Mentre a Cancun è appena cominciata la maratona sul clima, da Bruxelles arriva un allarme netto sulle conseguenze del caos climatico provocato dall’uso dei combustibili fossili e dalla deforestazione. L’Ipcc, la task force di scienziati delle Nazioni Unite, ha fatto una proiezione in base alla quale le temperatura a fine secolo subiranno un aumento compreso tra 1,1 gradi e 6,4 gradi. La seconda è un’ipotesi catastrofica, che porterebbe a sconvolgimenti devastanti. Ed è la più probabile se i governi riuniti a Cancun continueranno a rimandare le decisioni: osservazioni recenti fanno pensare che il ritmo di aumento delle emissioni di gas serra e i relativi impatti climatici si avvicineranno ai limiti superiori delle previsioni Ipcc, ammonisce la ricerca. Per dare un’idea del pianeta che ci attenderebbe se si perdesse la battaglia per l’efficienza energetica, le fonti rinnovabili, il recupero dei materiali e i nuovi stili di vita, il rapporto fornisce l’ultima stima sul prezzo che abbiamo pagato per le ondate di calore che hanno colpito l’Europa nell’estate del 2003: 70 mila morti aggiuntivi. Non è uno scenario molto lontano da quello che diventerebbe routine in assenza di un cambiamento del modello energetico: Si stima un accrescimento del tasso di mortalità tra l’1 e il 4 per cento per ogni grado di aumento della temperatura al di sopra di un certo livello. A partire dal 2020 si potrebbero superare le 25 mila vittime per anno, principalmente nelle regioni centrali e dell’Europa del Sud. L’Europa è particolarmente esposta a questo rischio perché le aree urbane sono le più soggette alla minaccia delle ondate di calore e oggi 3 europei su 4 abitano in città. Nel 2020 saranno 4 su 10.

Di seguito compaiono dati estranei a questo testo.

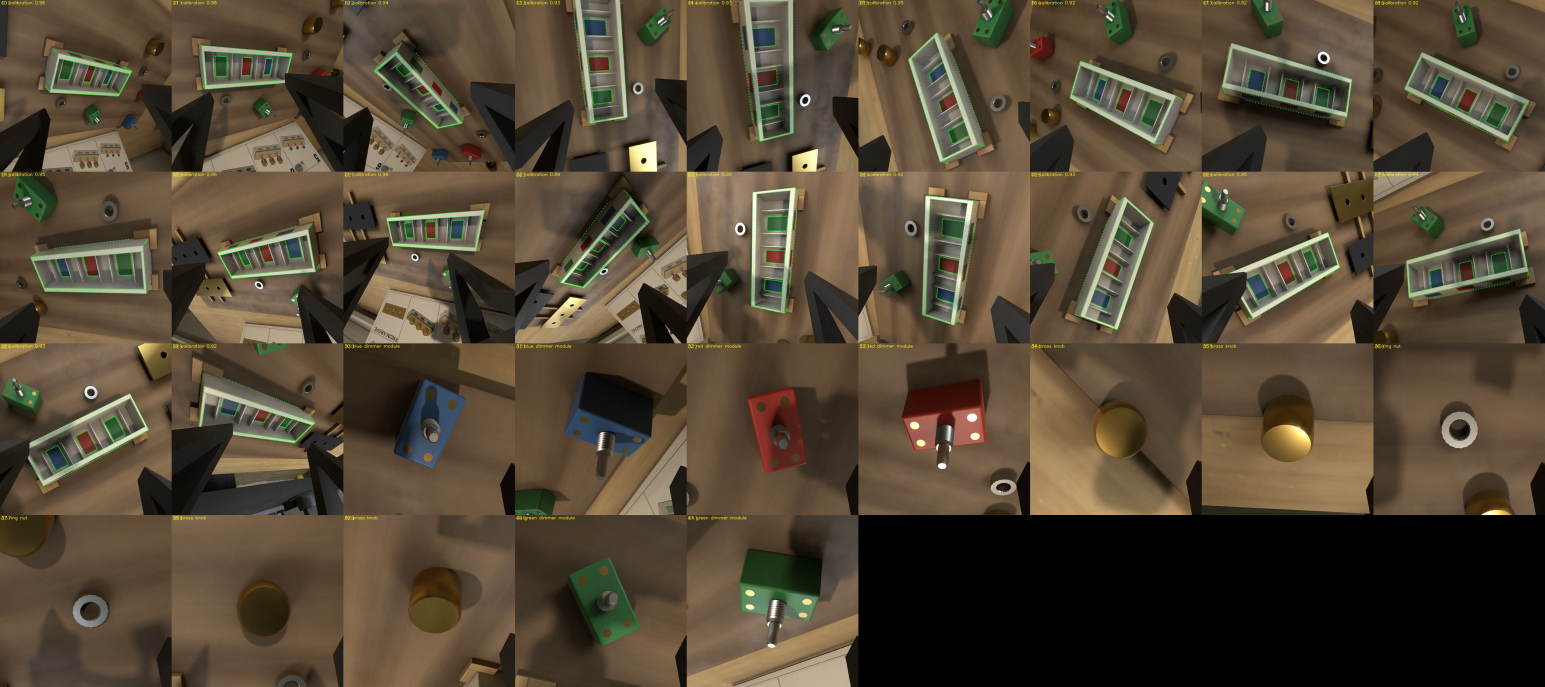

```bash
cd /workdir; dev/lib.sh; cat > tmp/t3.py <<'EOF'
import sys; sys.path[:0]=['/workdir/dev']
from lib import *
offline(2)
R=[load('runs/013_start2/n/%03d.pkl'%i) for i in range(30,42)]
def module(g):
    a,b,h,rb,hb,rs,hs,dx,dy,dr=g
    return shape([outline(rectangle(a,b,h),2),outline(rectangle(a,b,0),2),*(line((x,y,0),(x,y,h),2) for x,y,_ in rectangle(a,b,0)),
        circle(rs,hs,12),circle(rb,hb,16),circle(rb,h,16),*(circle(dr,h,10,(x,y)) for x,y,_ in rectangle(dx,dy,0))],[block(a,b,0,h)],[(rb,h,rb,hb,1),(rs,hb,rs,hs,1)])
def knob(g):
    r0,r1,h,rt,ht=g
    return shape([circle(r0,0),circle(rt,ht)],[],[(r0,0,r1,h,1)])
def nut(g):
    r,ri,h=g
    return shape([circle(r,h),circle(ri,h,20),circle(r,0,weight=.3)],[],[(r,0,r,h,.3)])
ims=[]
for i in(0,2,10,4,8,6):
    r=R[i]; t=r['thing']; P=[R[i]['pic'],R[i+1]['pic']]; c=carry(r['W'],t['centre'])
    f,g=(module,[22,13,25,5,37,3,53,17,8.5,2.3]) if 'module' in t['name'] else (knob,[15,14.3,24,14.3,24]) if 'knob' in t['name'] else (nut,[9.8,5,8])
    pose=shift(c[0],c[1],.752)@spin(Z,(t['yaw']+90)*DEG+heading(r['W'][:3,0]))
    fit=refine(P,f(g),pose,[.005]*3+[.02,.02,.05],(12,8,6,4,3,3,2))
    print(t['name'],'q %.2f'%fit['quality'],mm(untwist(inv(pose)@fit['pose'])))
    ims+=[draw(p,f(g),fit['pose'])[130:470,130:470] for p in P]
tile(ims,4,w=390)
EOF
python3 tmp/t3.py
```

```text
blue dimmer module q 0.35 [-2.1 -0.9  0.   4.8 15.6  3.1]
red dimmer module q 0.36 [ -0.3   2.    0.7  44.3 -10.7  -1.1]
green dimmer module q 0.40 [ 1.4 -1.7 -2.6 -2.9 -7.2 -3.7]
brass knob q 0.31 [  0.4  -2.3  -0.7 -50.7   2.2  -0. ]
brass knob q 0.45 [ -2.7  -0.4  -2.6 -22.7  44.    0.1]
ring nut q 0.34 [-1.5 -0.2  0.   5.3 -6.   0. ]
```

Un bambino nato oggi potrebbe arrivare a vedere un pianeta più caldo anche di 6 o 7 gradi, ha concluso Jacqueline Mc Glade. Nel Mediterraneo il numero di giornate sopra i 40 gradi potrebbe raddoppiare, i ghiacciai alpini sparire nell’arco del secolo e la mancanza d’acqua costringere a scegliere tra bere e innaffiare. Ma non è uno scenario già scritto. Abbiamo ancora uno spazio, sia pure estremamente ridotto, per intervenire. Se riusciremo a scrollarci di dosso l’inerzia che ha rallentato i cambiamenti economici necessari potremo fare molto. Una parte dei danni è inevitabile perché i gas serra che li produrranno viaggiano già in atmosfera, ma il disastro può ancora essere evitato chiudendo il rubinetto dell’inquinamento.